A guy who wants to be a dictator always begins by changing how the government works. Even though the majority of the nation had agreed previously that the government should do certain things in certain ways, he reassures everybody he’s got a better way and it’ll all work out.

In the process, he breaks a bunch of laws, but people mostly shrug because they don’t directly affect them. Pastor Niemöller wrote about this in 1930s Germany; to paraphrase: First they came for the government workers…

Then people start resisting, which is when he begins to use the police power of the state. The people who show up in the streets, the people who speak out in the media, the people who try to fight him in the legislatures and the courts: he figures out ways to get them fired, harassed, and ultimately imprisoned.

When she was being confirmed, Attorney General Pam Bondi refused to say that she would not executed an illegal order on Donald Trump’s behalf. Like if he directed her to investigate somebody who irritated him. Or prosecute somebody who had investigated him. Or imprison — perhaps only temporarily, at first — somebody who has spoken out against him.

We’re there now. Bondi just announced that the political prosecutions are about to begin. At first they will be going after the police agencies themselves, as a way of bringing them to heel: Terrify the terrifiers.

Next will be the Press. First they will use financial terror to force compliance; we’re already seeing that with Trump’s lawsuits against all three major networks and multiple newspapers. That will expand. Eventually it will turn into shutdowns and arrests.

He will remake our schools so they become indoctrination factories for his white, male supremacist worldview and the new authoritarianism.

He will realign our democratic country away from democratic allies and toward countries run by dictators like he aspires to become.

He will purge the military of leadership that might resist him and of troops who might refuse his orders.

He will remake our criminal justice system so it becomes more violent and brutal, opening prisons for “the worst of the worst“ in places beyond the reach of law, like Auschwitz in Poland or Guantánamo in Cuba.

He will remake our media so it becomes a Greek chorus, singing his praises and carrying his every word.

By proclaiming, as every dictator does, that divine providence and the blessings of God put him where he is, he will bring the country‘s largest religious institutions to heel.

He will proclaim grand plans and spectacular efforts, like the Autobahn or remaking Gaza, Greenland, and Panama. They will distract the public from the relentless, grinding destruction of the guardrails of government itself.

He and his allies will empower civilian militias who will then become his terror shock troops against the people who oppose him. Hitler had his Brownshirts; Republicans in Nassau County are right now trying to field America’s first armed private militia.

He will remake commerce and business, so the most successful companies are those that throw money and resources at him. Fritz Tyson wrote a book about this, about his shame at facilitating it, titled I Paid Hitler. Someday, perhaps, Jeff Bezos or Tim Cook will write a similar book.

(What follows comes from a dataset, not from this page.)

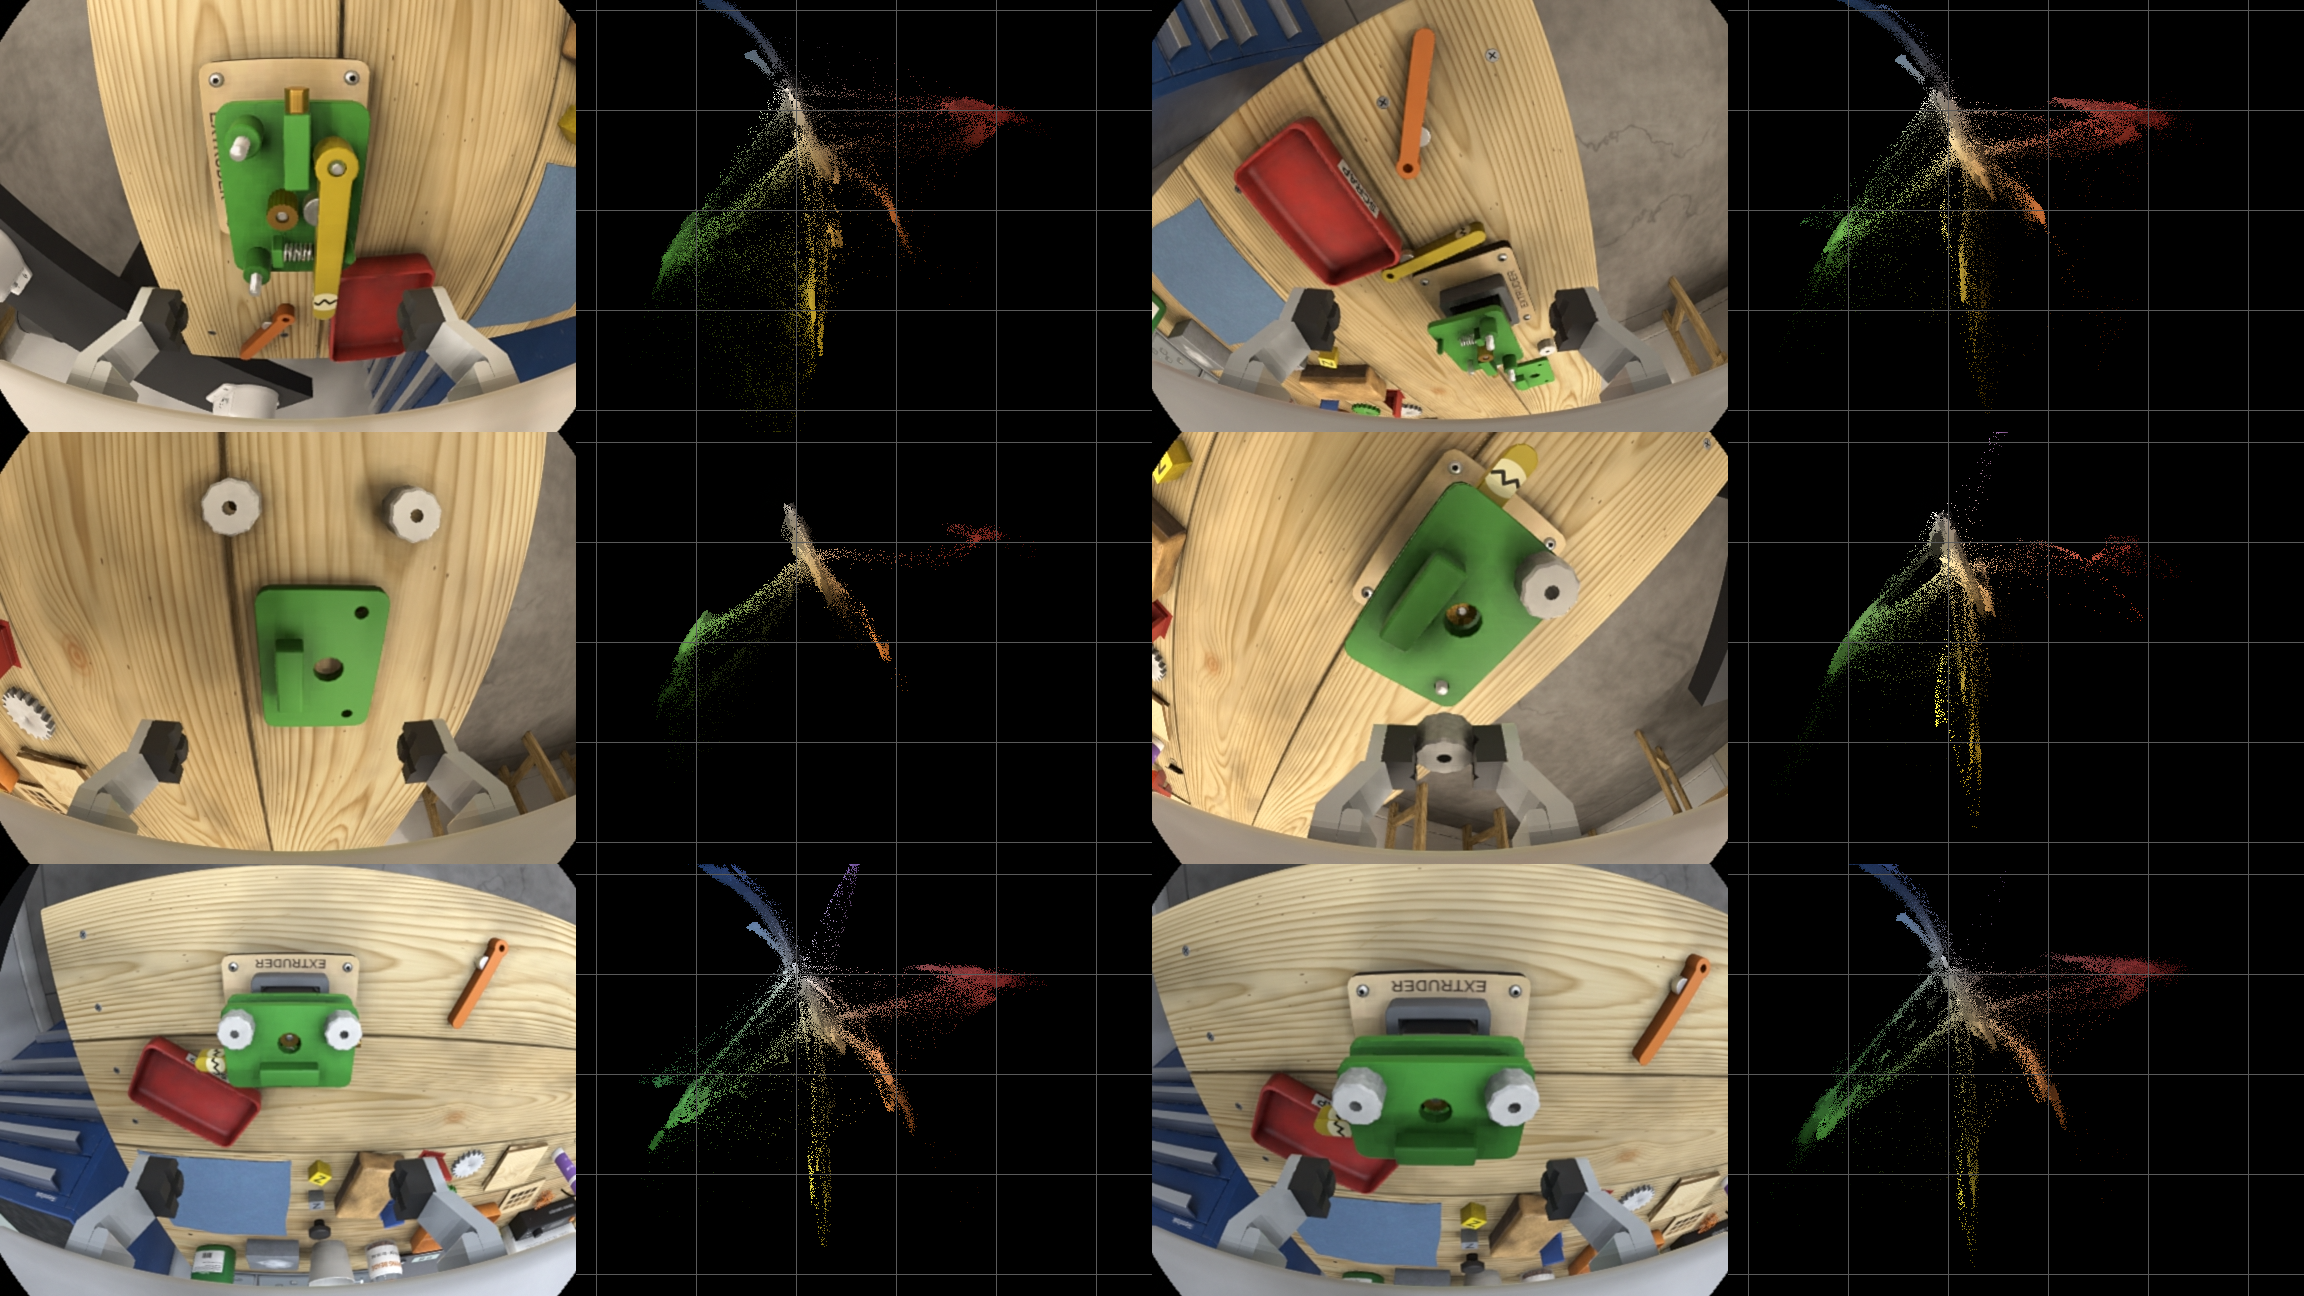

America today is early in this process, although it doesn’t typically take very long. It took Hitler 53 days. It took Putin about a year. It took Victor Orban about two years. It took Pinochet less than a week, although he had the help of Richard Nixon and Henry Kissinger.

Trump and his project 2025 friends, however, have been preparing for this for four years: They hit the ground running.

This moment proves that the preservation of democracy requires constant attention and a collective commitment to uphold the integrity of its institutions.

Right now, though, the only thing standing between democracy and dictatorship in America are public opinion, the media, and the Democratic Party; Republicans have completely caved and the courts move too slowly to stop him.

Elon Musk and Donald Trump seem to think they can pull this off in a matter of weeks, and so far — because of the cowardice of Republican legislators and the disorganization and lack of leadership among Democrats — they may be right.

Unless we all stand up and speak out now.